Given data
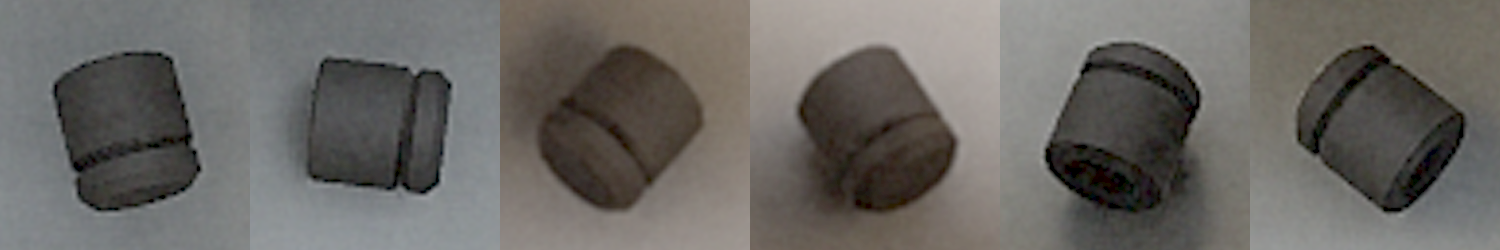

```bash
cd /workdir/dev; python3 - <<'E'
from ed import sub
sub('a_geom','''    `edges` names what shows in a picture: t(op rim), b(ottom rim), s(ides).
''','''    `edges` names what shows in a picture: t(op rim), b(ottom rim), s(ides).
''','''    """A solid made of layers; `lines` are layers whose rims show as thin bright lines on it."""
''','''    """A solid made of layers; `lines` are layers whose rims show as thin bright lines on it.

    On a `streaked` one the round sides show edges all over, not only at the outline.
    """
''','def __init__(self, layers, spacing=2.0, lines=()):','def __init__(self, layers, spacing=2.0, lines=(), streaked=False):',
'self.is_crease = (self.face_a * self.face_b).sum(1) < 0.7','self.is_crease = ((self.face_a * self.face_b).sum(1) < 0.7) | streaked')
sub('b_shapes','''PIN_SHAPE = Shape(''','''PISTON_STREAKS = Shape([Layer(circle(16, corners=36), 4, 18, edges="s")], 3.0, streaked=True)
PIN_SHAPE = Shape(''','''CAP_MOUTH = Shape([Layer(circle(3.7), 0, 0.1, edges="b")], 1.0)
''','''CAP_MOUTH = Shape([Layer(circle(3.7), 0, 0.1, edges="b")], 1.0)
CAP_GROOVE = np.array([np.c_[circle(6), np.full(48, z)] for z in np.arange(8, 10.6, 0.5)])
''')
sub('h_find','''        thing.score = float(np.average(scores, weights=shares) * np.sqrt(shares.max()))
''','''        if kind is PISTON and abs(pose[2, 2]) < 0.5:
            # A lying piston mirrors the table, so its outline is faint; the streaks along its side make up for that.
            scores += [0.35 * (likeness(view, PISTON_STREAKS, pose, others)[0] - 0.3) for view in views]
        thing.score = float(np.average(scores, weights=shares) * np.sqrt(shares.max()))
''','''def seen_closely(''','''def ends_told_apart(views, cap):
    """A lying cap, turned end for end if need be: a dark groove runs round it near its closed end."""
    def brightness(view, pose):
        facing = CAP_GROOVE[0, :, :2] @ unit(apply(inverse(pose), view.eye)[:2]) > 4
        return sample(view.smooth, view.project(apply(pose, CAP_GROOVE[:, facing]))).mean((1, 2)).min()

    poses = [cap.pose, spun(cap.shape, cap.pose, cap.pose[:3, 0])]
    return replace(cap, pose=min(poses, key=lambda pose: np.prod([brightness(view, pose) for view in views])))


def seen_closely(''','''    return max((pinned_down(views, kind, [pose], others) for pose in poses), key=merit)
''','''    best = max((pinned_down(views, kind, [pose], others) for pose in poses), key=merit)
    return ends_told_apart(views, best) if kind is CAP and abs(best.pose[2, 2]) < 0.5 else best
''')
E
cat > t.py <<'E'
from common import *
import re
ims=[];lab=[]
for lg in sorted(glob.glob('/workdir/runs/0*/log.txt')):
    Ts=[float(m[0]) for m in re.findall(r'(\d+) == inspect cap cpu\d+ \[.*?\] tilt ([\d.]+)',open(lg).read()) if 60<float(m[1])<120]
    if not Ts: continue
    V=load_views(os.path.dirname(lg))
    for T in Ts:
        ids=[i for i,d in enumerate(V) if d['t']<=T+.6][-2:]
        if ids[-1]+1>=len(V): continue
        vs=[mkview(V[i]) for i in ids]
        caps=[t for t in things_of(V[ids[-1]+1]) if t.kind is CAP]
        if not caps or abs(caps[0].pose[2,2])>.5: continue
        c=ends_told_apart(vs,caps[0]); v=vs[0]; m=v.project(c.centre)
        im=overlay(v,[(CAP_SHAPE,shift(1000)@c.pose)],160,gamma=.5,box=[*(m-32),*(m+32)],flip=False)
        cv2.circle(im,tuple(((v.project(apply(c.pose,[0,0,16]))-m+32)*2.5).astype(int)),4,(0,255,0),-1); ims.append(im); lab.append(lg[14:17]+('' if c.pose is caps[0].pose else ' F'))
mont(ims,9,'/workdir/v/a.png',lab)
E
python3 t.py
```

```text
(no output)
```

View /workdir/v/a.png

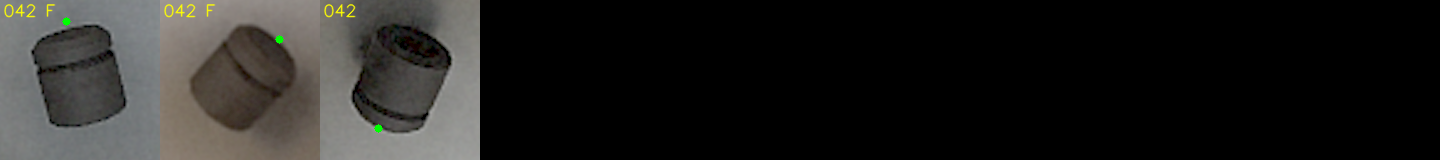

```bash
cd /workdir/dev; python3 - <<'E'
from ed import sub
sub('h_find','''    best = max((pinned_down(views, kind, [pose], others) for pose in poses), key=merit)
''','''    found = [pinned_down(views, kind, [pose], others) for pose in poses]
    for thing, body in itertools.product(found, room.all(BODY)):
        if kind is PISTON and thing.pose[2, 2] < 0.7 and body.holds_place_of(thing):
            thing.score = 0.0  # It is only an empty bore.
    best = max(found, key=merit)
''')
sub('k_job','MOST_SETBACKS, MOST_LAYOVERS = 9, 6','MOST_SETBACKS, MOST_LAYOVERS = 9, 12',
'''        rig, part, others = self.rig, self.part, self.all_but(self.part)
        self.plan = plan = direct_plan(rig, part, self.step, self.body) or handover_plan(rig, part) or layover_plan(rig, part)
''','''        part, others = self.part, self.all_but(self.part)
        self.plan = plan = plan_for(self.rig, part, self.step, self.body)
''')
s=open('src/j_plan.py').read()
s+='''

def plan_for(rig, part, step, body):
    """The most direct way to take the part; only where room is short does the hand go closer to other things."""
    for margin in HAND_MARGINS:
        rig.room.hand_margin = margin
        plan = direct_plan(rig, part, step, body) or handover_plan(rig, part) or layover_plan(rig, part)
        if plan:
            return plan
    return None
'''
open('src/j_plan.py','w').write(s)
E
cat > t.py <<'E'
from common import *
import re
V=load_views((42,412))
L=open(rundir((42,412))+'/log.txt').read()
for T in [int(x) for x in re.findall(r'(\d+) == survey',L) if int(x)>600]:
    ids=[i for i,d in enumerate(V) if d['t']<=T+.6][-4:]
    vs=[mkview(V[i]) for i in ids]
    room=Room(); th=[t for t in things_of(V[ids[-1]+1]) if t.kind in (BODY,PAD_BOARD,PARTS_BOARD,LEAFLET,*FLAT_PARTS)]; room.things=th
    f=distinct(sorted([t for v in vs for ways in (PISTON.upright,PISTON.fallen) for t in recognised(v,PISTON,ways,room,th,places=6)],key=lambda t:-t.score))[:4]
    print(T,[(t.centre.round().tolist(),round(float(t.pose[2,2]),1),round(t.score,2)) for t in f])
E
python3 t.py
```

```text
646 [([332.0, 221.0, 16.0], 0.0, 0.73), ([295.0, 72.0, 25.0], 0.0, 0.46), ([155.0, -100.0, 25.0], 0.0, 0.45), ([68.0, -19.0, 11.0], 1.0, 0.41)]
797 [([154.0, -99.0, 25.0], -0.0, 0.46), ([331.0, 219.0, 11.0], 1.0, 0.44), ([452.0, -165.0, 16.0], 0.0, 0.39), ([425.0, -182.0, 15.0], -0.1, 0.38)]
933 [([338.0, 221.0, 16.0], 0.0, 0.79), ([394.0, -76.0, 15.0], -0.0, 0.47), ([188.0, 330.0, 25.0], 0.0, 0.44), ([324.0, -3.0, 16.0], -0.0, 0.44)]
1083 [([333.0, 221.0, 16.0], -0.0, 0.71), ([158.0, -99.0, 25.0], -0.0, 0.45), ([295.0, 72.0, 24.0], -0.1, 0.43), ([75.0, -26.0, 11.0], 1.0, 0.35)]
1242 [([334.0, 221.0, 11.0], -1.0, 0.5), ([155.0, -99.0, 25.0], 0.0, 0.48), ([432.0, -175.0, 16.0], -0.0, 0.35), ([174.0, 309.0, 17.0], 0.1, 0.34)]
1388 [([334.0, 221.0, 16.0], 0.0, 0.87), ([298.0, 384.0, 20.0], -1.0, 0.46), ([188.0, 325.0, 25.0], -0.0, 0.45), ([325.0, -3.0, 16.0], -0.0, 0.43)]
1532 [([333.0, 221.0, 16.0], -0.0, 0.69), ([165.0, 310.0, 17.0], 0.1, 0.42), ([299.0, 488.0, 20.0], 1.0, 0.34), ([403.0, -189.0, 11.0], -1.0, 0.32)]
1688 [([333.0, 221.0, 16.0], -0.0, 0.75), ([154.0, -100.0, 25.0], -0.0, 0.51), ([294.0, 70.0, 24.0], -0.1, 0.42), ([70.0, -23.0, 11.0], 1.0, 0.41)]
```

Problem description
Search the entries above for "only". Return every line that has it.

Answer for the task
    On a `streaked` one the round sides show edges all over, not only at the outline.
            thing.score = 0.0  # It is only an empty bore.
    """The most direct way to take the part; only where room is short does the hand go closer to other things."""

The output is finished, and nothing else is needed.